Calculate the following:

A = arctan(P / Q)

In other words, this finds the angle in the right-angled triangle where the
opposite side to angle A is length P and the adjacent side to angle A has
length Q, so:

tan(A) = P / Q

Other entry points:

ARCRTS               Contains an RTS

.ARCTAN

LDA P                  \ Set T1 = P EOR Q, which will have the sign of P * Q
EOR Q
STA T1

LDA Q                  \ If Q = 0, jump to AR2 to return a right angle
BEQ AR2

ASL A                  \ Set Q = |Q| * 2 (this is a quick way of clearing the
STA Q                  \ sign bit, and we don't need to shift right again as we
\ only ever use this value in the division with |P| * 2,
\ which we set next)

LDA P                  \ Set A = |P| * 2
ASL A

CMP Q                  \ If A >= Q, i.e. |P| > |Q|, jump to AR1 to swap P
BCS AR1                \ and Q around, so we can still use the lookup table

JSR ARS1               \ Call ARS1 to set the following from the lookup table:
\
\   A = arctan(A / Q)
\     = arctan(|P / Q|)

SEC                    \ Set the C flag so the SBC instruction in AR3 will be
\ correct, should we jump there

.AR4

LDX T1                 \ If T1 is negative, i.e.
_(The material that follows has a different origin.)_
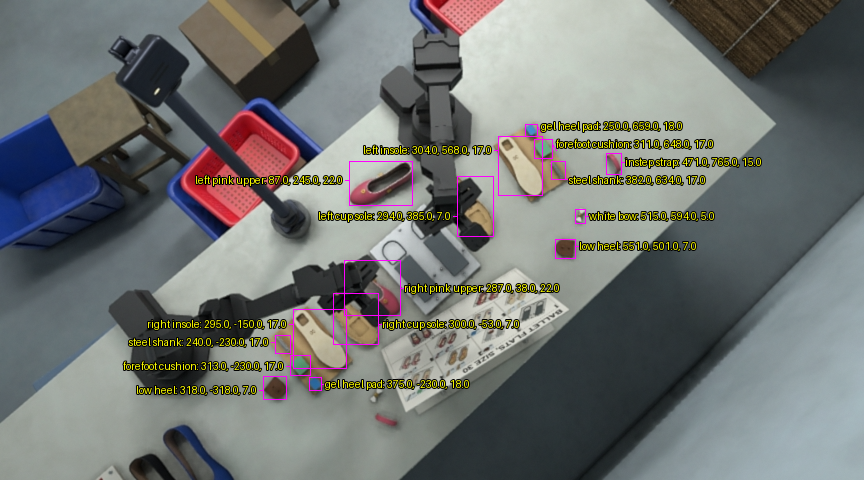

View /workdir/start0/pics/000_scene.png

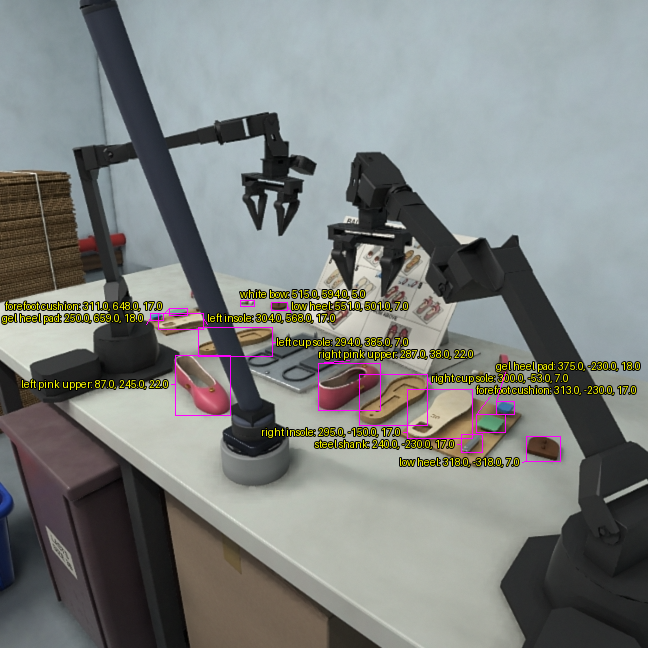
P and Q have different signs,
BMI AR3                \ jump down to AR3 to return arctan(-|P / Q|)

RTS                    \ Otherwise P and Q have the same sign, so our result is
\ correct and we can return from the subroutine

.AR1

\ We want to calculate arctan(t) where |t| > 1, so we
\ can use the calculation described in the documentation
\ for the ACT table, i.e. 64 - arctan(1 / t)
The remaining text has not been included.